Metabolic acidosis is associated with homeostatic imbalance and with adverse outcome. It is for example associated with prolonged stays in the Intensive Care Unit (ICU) and increased mortality. In animal models, acidosis is associated with haemodynamic instability, and metabolic acidosis impairs myocardial contractility, may reduce responsiveness to inotropic drugs, decreases renal perfusion, and when combined with hypothermia and coagulopathy, is strongly associated with a poor outcome in all patient populations. It has not, however, been established whether it is the acidosis itself which is harmful, or whether it is just a marker; an innocent consequence of the underlying pathology. Nor has it been established whether the type of metabolic acidosis is important in outcome.
Over the past few years, the effects of balanced and non-balanced fluids have been investigated and compared in a number of in-vitro, animal, and healthy volunteer studies. The last decade has also seen the publication of several clinical trials in adult surgical patients examining patient outcome, but the trials differ in outcome variables, case mix, size and quality, and do not deliver any clear messages about severe morbidity and mortality. The long-term clinical effects of balanced and non-balanced fluids on adult surgical patients are therefore uncertain. However a clear benefit of physiologically balanced solutions is the avoidance of short-term acid-base disturbances.
Conclusion
Balanced intravenous fluids have the theoretical benefit over saline-based solutions of not causing hyperchloraemic metabolic acidosis. There is a number of clinical trials which report an increased incidence of adverse surrogate outcomes using saline compared to balanced fluids but the trials have not demonstrated a difference in mortality or in major morbidity. Recent guidelines on intravenous fluid therapy suggest that in routine clinical practice balanced fluids are chosen in preference to saline-based fluids for intravenous resuscitation.
References
1. Nagaratnam V, Burdett E et al. HPE 2009;47:44-47.
2. Ringer S. J Physiol 1882;3:380-393.
3. Lee JA. Anaesthesia 1981;36:1115-1121.

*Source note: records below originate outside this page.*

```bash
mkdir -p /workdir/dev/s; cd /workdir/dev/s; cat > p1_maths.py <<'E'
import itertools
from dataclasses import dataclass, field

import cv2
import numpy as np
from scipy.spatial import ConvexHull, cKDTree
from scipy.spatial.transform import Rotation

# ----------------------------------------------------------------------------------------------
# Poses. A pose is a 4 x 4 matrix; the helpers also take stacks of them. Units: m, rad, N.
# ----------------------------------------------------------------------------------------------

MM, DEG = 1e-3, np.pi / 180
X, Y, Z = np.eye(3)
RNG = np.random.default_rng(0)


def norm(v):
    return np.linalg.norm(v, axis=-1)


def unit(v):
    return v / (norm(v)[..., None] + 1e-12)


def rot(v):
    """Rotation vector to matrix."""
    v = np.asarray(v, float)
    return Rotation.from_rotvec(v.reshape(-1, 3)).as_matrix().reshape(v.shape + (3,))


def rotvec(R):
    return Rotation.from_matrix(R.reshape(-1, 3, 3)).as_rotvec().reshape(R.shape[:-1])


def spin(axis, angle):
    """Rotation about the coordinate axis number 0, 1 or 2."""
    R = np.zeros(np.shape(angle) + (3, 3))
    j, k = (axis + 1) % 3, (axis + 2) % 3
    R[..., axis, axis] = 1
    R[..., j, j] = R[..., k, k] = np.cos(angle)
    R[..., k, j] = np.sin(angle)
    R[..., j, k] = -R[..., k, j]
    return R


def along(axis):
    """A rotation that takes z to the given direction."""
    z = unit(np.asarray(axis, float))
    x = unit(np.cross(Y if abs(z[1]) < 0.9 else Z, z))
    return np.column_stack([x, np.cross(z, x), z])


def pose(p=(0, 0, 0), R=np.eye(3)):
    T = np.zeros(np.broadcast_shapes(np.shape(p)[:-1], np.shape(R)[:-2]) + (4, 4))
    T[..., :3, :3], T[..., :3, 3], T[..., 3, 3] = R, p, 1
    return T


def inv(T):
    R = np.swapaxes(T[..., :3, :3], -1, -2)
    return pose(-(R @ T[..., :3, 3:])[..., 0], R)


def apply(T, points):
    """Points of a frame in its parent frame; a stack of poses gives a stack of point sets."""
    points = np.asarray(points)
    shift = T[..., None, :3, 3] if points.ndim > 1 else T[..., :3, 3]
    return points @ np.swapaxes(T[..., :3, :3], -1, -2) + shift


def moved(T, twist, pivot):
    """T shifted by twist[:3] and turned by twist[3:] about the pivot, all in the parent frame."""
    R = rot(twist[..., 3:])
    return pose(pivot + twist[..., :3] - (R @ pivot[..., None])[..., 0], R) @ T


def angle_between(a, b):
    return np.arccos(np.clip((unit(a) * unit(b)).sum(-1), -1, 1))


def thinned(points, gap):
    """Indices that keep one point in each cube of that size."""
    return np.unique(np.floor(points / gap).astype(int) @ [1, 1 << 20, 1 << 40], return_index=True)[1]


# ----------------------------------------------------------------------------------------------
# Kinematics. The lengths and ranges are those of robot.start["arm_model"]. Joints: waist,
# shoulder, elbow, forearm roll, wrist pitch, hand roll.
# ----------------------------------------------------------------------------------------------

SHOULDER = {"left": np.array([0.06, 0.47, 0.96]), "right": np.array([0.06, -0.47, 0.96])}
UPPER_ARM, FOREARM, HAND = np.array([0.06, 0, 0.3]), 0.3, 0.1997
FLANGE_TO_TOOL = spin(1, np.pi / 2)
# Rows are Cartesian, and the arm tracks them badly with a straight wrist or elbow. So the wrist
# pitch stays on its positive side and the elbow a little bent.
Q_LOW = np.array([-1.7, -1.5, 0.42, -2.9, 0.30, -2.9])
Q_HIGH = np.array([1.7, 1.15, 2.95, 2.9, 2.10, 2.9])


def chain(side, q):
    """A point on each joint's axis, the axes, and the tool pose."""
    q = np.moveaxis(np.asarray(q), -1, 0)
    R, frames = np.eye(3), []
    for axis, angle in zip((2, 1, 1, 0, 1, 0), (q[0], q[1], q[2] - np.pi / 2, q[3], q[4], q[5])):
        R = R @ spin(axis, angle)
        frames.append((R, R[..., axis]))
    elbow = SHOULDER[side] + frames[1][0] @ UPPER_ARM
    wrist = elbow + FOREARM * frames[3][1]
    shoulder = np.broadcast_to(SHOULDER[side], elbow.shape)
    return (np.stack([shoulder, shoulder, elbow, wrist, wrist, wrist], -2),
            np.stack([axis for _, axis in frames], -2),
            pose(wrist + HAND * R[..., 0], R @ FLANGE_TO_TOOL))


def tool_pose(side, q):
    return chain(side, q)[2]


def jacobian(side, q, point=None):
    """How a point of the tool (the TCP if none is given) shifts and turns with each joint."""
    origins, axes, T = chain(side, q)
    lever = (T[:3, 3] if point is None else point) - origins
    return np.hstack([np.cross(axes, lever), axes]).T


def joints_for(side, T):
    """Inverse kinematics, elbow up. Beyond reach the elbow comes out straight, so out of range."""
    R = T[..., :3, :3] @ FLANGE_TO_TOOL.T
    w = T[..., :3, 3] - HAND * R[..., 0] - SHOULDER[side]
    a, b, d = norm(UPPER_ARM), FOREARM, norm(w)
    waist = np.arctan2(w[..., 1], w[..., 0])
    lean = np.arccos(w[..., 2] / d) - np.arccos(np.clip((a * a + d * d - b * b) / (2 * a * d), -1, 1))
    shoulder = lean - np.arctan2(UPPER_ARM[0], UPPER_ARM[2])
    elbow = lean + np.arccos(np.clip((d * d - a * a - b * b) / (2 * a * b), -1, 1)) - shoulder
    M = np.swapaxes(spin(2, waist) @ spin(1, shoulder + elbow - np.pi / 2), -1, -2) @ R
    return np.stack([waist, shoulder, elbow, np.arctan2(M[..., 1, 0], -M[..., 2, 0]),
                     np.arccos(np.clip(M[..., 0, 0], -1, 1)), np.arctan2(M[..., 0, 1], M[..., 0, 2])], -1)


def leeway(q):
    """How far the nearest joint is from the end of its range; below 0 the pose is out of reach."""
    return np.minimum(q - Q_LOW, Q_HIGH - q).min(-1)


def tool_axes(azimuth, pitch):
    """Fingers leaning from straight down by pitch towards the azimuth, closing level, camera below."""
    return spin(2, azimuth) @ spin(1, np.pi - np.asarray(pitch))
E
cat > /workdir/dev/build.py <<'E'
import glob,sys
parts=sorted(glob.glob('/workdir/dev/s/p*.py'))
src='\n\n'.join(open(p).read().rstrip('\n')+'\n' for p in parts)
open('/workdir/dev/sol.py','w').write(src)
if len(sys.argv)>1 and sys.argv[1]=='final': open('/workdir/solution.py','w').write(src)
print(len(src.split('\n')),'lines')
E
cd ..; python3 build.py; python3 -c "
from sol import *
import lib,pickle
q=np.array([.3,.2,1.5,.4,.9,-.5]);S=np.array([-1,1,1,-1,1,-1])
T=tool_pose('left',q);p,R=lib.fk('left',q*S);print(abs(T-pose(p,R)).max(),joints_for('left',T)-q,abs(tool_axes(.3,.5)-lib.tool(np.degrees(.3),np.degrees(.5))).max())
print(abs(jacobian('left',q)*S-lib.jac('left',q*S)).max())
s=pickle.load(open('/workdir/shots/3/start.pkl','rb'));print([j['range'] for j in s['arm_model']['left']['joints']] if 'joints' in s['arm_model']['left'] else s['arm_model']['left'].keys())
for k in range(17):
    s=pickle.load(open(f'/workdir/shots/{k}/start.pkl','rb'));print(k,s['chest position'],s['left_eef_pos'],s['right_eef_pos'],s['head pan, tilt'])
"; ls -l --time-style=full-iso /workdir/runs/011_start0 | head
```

4. Hartmann AF. JAMA 1934;103:1349.
5. Stewart PA. Respiration physiology. 1978;33:9.
6. Scheingraber S, Rehm M et al. Anesthesiology 1999;90:1265-1270.
7. Williams EL, Hildebrand KL, et al. Anesth Analg 1999;88:999-1003.
8. Wilkes NJ, Woolf R et al. Anesth Analg 2001;93:811-6.
9. Burdett E, Mythen M. Hyperchloremia. In: Kellum JA, Elbers PW, eds. Stewart’s Textbook of Acid-Base.;2009:365-374.
Resources
Stewart’s Textbook of Acid-Base. Second Edition (2009) Editors: JA Kellum, PWG Elbers
ISBN: 978-1-4092-5470-6
British Consensus Guidelines on Intravenous Fluid Therapy for Adult Surgical Patients: GIFTASUP www.ics.ac.uk/…/2008112340_GIFTASUP%20FINAL_31-10-08.pdf.